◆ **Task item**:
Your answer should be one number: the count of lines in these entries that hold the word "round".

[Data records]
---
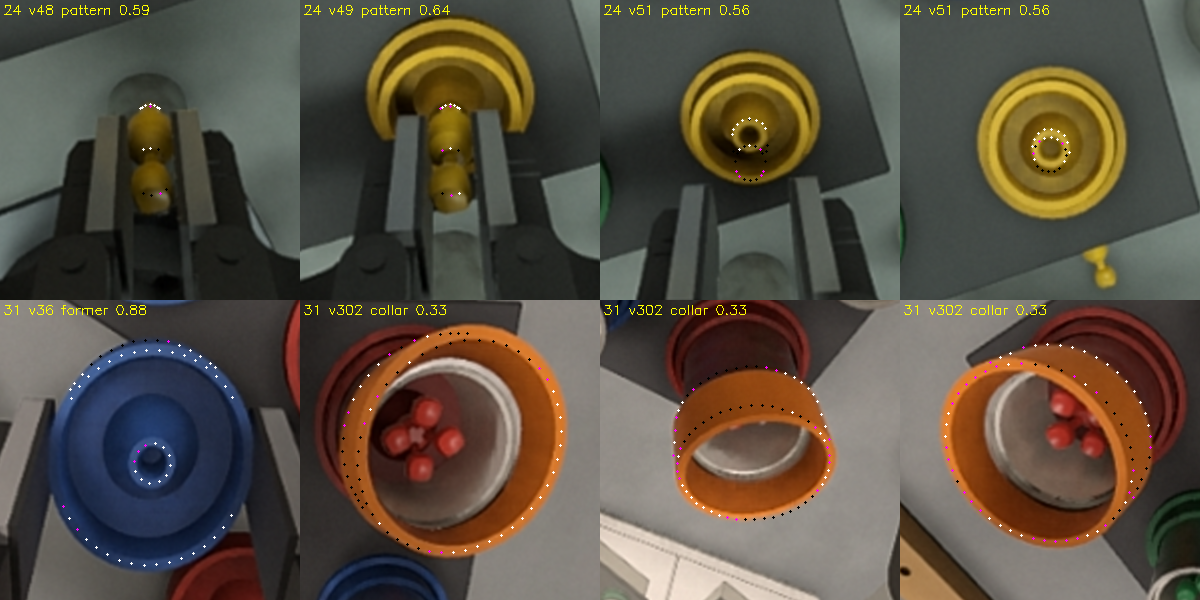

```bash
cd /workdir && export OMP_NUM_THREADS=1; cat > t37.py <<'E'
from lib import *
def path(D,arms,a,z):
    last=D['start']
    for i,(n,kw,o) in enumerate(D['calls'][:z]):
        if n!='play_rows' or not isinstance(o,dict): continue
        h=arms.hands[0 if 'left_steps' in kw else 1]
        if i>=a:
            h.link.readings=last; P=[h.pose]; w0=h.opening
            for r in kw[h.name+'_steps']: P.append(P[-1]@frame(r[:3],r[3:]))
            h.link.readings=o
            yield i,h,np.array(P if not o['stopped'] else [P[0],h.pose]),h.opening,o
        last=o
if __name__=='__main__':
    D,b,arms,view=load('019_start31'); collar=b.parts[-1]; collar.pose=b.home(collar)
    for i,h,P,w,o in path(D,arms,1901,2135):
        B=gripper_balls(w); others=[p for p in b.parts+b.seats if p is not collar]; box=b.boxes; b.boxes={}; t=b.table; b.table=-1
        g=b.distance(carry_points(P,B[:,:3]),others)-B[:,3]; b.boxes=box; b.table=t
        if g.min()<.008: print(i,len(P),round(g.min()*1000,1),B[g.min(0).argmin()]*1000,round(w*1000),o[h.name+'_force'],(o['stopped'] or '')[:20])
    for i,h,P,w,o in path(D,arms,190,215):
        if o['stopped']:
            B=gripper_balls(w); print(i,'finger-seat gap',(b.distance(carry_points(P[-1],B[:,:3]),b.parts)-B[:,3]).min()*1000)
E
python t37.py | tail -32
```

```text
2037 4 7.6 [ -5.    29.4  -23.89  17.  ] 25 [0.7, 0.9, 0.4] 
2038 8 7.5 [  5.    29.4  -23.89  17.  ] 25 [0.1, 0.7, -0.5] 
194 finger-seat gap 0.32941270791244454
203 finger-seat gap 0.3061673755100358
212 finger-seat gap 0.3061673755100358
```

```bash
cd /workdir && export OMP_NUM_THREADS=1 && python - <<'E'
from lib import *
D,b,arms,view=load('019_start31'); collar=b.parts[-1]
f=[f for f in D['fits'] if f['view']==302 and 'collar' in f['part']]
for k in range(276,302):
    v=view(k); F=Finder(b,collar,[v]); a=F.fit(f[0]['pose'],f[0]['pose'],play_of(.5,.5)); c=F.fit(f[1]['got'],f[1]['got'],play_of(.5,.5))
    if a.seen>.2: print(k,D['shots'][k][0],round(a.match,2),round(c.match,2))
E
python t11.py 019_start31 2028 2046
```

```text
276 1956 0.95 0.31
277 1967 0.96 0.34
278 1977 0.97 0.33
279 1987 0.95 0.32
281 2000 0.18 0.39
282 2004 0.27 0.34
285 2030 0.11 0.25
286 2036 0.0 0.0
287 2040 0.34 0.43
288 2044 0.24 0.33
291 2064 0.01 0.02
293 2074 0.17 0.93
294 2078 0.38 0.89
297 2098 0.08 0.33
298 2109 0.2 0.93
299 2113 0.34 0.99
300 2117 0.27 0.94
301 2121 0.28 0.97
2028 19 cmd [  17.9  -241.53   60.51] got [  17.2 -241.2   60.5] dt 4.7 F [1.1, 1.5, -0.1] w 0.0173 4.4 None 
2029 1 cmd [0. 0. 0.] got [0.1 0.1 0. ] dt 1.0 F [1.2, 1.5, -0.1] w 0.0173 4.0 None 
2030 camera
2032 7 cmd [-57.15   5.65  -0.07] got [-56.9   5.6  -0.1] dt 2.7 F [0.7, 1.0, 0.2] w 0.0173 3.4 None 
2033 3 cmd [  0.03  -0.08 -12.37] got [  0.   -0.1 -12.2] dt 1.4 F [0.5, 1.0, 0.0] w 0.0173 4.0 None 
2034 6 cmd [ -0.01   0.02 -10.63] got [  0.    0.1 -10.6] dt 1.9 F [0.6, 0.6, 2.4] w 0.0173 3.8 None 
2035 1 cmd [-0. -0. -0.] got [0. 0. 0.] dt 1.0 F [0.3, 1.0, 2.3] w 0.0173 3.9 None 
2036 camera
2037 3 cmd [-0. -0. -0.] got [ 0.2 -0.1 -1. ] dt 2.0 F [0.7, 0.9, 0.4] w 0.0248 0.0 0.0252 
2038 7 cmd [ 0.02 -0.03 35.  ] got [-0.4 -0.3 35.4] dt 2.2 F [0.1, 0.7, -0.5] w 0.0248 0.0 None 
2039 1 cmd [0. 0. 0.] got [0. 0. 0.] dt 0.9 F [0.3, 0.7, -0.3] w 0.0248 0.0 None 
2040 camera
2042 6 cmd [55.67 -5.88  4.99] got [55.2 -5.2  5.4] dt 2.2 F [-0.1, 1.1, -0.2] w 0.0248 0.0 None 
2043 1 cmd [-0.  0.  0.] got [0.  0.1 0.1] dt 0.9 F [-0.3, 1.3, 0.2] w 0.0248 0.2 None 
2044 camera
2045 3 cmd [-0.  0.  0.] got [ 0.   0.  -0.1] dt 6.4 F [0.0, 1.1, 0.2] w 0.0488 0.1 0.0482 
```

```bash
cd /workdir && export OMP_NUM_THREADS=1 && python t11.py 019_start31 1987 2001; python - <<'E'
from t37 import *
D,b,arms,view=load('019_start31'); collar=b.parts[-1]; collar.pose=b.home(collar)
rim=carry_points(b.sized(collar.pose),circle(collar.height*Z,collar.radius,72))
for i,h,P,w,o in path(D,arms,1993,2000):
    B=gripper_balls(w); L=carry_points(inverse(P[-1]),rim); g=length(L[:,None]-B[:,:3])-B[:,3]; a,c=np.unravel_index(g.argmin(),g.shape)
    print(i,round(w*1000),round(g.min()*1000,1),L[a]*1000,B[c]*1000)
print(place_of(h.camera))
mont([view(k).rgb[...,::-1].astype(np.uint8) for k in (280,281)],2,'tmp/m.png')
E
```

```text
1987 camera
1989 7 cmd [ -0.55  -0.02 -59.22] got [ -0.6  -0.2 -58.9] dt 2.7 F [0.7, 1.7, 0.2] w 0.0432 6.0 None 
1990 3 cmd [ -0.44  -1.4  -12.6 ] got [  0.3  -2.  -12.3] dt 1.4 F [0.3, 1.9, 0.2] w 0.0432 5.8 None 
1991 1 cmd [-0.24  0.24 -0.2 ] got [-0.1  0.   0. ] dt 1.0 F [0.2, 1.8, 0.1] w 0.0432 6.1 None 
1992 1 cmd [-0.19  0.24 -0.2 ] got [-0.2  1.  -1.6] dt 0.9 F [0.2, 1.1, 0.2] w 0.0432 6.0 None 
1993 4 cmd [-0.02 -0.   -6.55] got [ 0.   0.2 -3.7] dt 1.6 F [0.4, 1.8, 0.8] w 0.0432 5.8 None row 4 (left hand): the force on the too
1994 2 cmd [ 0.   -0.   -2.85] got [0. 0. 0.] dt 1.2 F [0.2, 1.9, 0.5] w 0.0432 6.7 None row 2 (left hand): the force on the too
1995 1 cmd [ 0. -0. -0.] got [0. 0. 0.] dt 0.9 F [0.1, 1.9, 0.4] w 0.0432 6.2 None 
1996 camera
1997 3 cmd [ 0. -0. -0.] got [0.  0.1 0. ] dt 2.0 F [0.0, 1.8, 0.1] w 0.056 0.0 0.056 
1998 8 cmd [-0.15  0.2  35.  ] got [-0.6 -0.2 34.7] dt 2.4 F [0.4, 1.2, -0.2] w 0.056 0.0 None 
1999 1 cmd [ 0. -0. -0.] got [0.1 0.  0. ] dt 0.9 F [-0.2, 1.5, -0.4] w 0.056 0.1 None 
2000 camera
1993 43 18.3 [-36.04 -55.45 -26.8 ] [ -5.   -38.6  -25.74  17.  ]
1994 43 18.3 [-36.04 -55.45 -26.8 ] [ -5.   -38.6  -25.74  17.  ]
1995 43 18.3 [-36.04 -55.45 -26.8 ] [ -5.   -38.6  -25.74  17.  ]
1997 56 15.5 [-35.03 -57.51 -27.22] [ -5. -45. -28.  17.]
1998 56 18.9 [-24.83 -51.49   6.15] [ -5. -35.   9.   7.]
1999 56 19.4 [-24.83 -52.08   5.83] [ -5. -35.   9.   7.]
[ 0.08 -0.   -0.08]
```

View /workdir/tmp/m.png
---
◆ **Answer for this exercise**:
3